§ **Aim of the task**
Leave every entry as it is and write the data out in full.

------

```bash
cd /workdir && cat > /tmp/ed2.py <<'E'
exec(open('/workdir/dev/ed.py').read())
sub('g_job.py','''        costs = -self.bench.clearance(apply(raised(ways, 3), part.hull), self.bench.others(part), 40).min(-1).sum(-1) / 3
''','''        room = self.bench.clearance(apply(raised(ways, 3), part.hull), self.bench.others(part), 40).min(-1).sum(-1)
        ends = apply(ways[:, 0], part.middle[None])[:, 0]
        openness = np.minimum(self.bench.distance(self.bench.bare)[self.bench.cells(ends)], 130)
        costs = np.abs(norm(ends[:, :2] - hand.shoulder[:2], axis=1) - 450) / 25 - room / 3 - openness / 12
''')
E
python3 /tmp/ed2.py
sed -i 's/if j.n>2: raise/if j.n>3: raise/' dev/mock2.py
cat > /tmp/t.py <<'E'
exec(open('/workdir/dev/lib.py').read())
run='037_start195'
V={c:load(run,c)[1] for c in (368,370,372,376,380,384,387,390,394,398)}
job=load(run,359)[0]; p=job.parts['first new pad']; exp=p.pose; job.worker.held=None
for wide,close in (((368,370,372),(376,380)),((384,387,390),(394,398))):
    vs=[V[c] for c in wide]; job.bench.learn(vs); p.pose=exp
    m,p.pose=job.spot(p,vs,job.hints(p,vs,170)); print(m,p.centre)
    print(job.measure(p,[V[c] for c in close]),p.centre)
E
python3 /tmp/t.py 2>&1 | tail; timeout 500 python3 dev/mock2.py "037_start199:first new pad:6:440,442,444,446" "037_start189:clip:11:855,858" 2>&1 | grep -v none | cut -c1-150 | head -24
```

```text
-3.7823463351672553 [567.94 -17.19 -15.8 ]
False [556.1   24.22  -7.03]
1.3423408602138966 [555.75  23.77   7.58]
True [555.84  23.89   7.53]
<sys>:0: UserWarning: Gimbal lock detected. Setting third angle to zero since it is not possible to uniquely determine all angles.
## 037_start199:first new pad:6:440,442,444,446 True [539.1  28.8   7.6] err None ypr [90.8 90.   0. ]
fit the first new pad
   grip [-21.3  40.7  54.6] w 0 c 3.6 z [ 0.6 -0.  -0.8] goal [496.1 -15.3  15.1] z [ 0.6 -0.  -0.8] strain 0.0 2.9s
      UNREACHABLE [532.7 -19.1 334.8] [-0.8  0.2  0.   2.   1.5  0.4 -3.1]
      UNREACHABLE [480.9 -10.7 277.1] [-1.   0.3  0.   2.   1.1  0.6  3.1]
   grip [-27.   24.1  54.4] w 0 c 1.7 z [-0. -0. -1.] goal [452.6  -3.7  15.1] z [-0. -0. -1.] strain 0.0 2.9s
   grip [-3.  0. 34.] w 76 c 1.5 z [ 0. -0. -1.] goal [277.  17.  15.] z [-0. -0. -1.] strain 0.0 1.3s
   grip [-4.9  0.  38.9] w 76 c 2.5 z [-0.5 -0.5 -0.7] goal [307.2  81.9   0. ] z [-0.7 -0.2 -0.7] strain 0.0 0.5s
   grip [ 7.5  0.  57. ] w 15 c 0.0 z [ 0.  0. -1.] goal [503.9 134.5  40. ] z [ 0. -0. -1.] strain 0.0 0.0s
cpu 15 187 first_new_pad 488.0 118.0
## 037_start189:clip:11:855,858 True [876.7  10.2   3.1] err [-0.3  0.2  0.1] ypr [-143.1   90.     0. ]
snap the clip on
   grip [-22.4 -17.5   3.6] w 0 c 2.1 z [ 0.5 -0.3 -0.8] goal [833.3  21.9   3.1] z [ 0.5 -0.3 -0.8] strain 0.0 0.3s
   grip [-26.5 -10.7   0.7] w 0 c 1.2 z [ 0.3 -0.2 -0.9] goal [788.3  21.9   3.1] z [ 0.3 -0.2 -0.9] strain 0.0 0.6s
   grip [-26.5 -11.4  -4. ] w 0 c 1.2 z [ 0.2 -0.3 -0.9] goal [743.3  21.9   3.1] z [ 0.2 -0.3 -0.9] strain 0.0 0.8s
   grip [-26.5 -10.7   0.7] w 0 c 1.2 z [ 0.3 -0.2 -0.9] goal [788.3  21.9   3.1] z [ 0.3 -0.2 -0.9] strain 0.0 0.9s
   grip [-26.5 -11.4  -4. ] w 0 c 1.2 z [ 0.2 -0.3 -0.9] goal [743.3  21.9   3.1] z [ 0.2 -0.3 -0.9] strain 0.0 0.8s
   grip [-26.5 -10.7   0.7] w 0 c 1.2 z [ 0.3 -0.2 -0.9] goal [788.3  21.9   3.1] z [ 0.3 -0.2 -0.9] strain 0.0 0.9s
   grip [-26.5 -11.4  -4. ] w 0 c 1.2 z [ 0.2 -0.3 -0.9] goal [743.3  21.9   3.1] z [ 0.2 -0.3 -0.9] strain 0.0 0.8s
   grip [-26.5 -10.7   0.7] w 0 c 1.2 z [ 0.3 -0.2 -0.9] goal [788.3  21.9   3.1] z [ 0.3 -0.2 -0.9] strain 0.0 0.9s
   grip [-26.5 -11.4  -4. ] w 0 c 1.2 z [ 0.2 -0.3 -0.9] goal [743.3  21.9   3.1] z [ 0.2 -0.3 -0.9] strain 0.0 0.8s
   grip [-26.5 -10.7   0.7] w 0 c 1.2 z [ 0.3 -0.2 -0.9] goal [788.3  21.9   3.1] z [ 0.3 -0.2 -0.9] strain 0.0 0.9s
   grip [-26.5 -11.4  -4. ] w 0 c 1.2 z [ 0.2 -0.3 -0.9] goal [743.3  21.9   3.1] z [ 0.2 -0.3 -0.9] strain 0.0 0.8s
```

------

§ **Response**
```bash
cd /workdir && cat > /tmp/ed2.py <<'E'
exec(open('/workdir/dev/ed.py').read())
sub('g_job.py','''        costs = -self.bench.clearance(apply(raised(ways, 3), part.hull), self.bench.others(part), 40).min(-1).sum(-1) / 3
''','''        room = self.bench.clearance(apply(raised(ways, 3), part.hull), self.bench.others(part), 40).min(-1).sum(-1)
        ends = apply(ways[:, 0], part.middle[None])[:, 0]
        openness = np.minimum(self.bench.distance(self.bench.bare)[self.bench.cells(ends)], 130)
        costs = np.abs(norm(ends[:, :2] - hand.shoulder[:2], axis=1) - 450) / 25 - room / 3 - openness / 12
''')
E
python3 /tmp/ed2.py
sed -i 's/if j.n>2: raise/if j.n>3: raise/' dev/mock2.py
cat > /tmp/t.py <<'E'
exec(open('/workdir/dev/lib.py').read())
run='037_start195'
V={c:load(run,c)[1] for c in (368,370,372,376,380,384,387,390,394,398)}
job=load(run,359)[0]; p=job.parts['first new pad']; exp=p.pose; job.worker.held=None
for wide,close in (((368,370,372),(376,380)),((384,387,390),(394,398))):
    vs=[V[c] for c in wide]; job.bench.learn(vs); p.pose=exp
    m,p.pose=job.spot(p,vs,job.hints(p,vs,170)); print(m,p.centre)
    print(job.measure(p,[V[c] for c in close]),p.centre)
E
python3 /tmp/t.py 2>&1 | tail; timeout 500 python3 dev/mock2.py "037_start199:first new pad:6:440,442,444,446" "037_start189:clip:11:855,858" 2>&1 | grep -v none | cut -c1-150 | head -24
```

```text
-3.7823463351672553 [567.94 -17.19 -15.8 ]
False [556.1   24.22  -7.03]
1.3423408602138966 [555.75  23.77   7.58]
True [555.84  23.89   7.53]
<sys>:0: UserWarning: Gimbal lock detected. Setting third angle to zero since it is not possible to uniquely determine all angles.
## 037_start199:first new pad:6:440,442,444,446 True [539.1  28.8   7.6] err None ypr [90.8 90.   0. ]
fit the first new pad
   grip [-21.3  40.7  54.6] w 0 c 3.6 z [ 0.6 -0.  -0.8] goal [496.1 -15.3  15.1] z [ 0.6 -0.  -0.8] strain 0.0 2.9s
      UNREACHABLE [532.7 -19.1 334.8] [-0.8  0.2  0.   2.   1.5  0.4 -3.1]
      UNREACHABLE [480.9 -10.7 277.1] [-1.   0.3  0.   2.   1.1  0.6  3.1]
   grip [-27.   24.1  54.4] w 0 c 1.7 z [-0. -0. -1.] goal [452.6  -3.7  15.1] z [-0. -0. -1.] strain 0.0 2.9s
   grip [-3.  0. 34.] w 76 c 1.5 z [ 0. -0. -1.] goal [277.  17.  15.] z [-0. -0. -1.] strain 0.0 1.3s
   grip [-4.9  0.  38.9] w 76 c 2.5 z [-0.5 -0.5 -0.7] goal [307.2  81.9   0. ] z [-0.7 -0.2 -0.7] strain 0.0 0.5s
   grip [ 7.5  0.  57. ] w 15 c 0.0 z [ 0.  0. -1.] goal [503.9 134.5  40. ] z [ 0. -0. -1.] strain 0.0 0.0s
cpu 15 187 first_new_pad 488.0 118.0
## 037_start189:clip:11:855,858 True [876.7  10.2   3.1] err [-0.3  0.2  0.1] ypr [-143.1   90.     0. ]
snap the clip on
   grip [-22.4 -17.5   3.6] w 0 c 2.1 z [ 0.5 -0.3 -0.8] goal [833.3  21.9   3.1] z [ 0.5 -0.3 -0.8] strain 0.0 0.3s
   grip [-26.5 -10.7   0.7] w 0 c 1.2 z [ 0.3 -0.2 -0.9] goal [788.3  21.9   3.1] z [ 0.3 -0.2 -0.9] strain 0.0 0.6s
   grip [-26.5 -11.4  -4. ] w 0 c 1.2 z [ 0.2 -0.3 -0.9] goal [743.3  21.9   3.1] z [ 0.2 -0.3 -0.9] strain 0.0 0.8s
   grip [-26.5 -10.7   0.7] w 0 c 1.2 z [ 0.3 -0.2 -0.9] goal [788.3  21.9   3.1] z [ 0.3 -0.2 -0.9] strain 0.0 0.9s
   grip [-26.5 -11.4  -4. ] w 0 c 1.2 z [ 0.2 -0.3 -0.9] goal [743.3  21.9   3.1] z [ 0.2 -0.3 -0.9] strain 0.0 0.8s
   grip [-26.5 -10.7   0.7] w 0 c 1.2 z [ 0.3 -0.2 -0.9] goal [788.3  21.9   3.1] z [ 0.3 -0.2 -0.9] strain 0.0 0.9s
   grip [-26.5 -11.4  -4. ] w 0 c 1.2 z [ 0.2 -0.3 -0.9] goal [743.3  21.9   3.1] z [ 0.2 -0.3 -0.9] strain 0.0 0.8s
   grip [-26.5 -10.7   0.7] w 0 c 1.2 z [ 0.3 -0.2 -0.9] goal [788.3  21.9   3.1] z [ 0.3 -0.2 -0.9] strain 0.0 0.9s
   grip [-26.5 -11.4  -4. ] w 0 c 1.2 z [ 0.2 -0.3 -0.9] goal [743.3  21.9   3.1] z [ 0.2 -0.3 -0.9] strain 0.0 0.8s
   grip [-26.5 -10.7   0.7] w 0 c 1.2 z [ 0.3 -0.2 -0.9] goal [788.3  21.9   3.1] z [ 0.3 -0.2 -0.9] strain 0.0 0.9s
   grip [-26.5 -11.4  -4. ] w 0 c 1.2 z [ 0.2 -0.3 -0.9] goal [743.3  21.9   3.1] z [ 0.2 -0.3 -0.9] strain 0.0 0.8s
```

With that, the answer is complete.